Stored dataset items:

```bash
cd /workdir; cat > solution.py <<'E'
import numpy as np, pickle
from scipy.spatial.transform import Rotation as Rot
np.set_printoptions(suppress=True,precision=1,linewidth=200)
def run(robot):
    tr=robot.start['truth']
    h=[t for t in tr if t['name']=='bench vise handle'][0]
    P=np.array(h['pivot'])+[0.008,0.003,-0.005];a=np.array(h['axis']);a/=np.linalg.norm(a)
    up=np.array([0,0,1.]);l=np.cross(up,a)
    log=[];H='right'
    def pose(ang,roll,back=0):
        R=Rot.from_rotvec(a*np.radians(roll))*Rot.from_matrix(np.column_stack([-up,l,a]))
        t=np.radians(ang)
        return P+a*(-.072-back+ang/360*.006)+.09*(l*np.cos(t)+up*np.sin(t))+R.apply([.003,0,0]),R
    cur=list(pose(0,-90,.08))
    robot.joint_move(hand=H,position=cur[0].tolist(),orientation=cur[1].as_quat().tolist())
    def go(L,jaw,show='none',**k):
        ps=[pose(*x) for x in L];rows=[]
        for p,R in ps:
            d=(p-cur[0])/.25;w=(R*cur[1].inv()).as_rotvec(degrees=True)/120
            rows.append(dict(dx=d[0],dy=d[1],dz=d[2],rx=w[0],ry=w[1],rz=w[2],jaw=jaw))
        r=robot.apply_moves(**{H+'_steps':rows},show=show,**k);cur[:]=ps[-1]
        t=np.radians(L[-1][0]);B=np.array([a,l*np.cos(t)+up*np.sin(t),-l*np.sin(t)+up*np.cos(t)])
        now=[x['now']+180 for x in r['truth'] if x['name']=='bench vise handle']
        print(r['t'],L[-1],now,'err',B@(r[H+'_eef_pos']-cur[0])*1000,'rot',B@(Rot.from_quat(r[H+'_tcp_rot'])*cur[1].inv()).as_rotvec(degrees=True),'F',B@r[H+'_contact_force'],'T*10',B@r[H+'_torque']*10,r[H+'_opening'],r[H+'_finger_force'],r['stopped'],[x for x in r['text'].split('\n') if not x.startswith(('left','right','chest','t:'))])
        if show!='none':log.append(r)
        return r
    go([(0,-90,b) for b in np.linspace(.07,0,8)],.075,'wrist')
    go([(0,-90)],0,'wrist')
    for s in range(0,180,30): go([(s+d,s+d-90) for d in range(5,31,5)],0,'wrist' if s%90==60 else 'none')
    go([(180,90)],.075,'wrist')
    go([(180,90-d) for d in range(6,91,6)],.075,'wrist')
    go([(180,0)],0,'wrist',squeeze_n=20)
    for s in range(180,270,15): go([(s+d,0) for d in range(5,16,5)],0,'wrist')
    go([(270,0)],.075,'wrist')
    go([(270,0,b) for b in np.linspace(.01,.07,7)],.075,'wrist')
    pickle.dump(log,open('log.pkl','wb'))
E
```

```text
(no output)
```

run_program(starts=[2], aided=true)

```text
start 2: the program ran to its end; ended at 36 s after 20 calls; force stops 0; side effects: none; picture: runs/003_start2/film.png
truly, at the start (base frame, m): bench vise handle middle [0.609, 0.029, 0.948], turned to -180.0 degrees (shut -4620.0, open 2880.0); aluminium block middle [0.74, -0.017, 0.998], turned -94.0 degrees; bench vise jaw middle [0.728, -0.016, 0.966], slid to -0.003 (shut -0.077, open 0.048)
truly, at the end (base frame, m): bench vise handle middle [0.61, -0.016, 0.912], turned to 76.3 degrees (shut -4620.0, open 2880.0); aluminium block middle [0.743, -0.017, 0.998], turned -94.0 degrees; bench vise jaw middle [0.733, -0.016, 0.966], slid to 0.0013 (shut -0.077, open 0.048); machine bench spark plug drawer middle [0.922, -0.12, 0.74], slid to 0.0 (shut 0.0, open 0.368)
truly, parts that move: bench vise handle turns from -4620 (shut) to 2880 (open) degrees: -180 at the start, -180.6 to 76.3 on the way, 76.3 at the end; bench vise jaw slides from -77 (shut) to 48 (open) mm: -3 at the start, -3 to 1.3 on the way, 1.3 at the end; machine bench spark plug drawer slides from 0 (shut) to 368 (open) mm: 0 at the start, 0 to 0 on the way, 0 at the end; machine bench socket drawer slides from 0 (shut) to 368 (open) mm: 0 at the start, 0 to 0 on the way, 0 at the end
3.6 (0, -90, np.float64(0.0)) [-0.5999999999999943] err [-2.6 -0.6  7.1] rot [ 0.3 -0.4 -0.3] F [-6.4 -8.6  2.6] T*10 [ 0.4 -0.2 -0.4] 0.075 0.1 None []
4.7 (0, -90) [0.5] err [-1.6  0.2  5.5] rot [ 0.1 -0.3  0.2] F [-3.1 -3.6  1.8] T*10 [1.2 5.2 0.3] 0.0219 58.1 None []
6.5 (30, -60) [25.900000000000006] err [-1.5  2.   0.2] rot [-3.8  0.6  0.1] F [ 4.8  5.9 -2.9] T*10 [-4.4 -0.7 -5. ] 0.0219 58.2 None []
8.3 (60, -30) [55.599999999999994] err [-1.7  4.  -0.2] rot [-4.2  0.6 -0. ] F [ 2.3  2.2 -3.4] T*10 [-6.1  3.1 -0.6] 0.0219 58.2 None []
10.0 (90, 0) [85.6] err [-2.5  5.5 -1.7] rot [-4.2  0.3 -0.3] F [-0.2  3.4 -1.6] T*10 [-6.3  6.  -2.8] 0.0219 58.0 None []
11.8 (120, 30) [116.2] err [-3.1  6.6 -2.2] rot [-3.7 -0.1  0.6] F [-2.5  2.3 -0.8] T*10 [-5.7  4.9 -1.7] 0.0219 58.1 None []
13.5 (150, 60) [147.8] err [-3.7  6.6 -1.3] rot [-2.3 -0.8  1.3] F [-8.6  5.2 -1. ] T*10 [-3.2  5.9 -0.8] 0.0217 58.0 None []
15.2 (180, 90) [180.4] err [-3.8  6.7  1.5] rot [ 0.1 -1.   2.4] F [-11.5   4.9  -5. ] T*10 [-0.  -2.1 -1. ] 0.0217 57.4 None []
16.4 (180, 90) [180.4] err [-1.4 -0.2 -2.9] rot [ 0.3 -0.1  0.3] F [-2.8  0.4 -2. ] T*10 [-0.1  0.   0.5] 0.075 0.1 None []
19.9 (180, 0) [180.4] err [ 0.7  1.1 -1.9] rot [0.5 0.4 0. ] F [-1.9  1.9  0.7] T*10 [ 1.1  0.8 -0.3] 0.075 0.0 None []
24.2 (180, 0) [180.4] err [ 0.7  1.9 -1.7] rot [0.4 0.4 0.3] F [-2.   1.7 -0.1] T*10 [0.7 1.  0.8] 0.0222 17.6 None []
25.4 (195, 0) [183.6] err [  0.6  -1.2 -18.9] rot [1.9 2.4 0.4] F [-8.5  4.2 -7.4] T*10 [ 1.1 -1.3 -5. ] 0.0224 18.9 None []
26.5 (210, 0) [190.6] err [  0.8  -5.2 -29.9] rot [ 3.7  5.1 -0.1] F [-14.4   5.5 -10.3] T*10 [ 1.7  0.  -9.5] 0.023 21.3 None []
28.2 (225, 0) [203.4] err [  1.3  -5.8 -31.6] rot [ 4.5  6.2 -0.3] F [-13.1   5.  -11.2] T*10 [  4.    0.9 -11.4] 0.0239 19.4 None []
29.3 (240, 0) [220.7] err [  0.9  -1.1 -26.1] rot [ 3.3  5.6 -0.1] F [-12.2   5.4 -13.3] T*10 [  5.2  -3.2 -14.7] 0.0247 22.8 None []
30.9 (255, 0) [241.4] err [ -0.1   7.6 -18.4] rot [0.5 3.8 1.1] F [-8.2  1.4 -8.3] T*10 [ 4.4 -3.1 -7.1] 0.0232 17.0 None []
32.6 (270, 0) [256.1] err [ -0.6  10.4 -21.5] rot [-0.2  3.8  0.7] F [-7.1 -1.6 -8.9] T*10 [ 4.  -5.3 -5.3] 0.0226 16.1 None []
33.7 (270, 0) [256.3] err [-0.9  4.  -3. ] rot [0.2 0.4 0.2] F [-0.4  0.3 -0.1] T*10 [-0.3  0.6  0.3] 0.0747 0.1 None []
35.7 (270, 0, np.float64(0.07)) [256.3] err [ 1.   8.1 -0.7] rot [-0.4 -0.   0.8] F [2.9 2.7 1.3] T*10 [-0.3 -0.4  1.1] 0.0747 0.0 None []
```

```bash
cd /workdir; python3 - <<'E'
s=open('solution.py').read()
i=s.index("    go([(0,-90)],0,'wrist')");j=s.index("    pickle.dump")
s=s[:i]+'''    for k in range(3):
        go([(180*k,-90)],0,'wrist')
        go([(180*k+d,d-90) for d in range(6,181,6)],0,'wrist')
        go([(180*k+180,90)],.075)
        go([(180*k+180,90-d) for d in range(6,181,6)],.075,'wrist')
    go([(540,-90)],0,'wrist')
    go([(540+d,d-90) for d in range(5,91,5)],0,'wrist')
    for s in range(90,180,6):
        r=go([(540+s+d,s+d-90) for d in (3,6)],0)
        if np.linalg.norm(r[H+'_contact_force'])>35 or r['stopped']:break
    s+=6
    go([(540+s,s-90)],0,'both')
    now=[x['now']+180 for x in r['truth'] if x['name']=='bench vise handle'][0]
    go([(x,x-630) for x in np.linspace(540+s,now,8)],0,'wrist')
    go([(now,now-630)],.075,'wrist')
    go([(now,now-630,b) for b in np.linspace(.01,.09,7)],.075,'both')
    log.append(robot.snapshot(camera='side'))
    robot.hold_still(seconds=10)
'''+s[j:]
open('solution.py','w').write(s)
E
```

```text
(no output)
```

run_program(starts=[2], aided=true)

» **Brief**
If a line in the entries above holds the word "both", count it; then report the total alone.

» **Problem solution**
2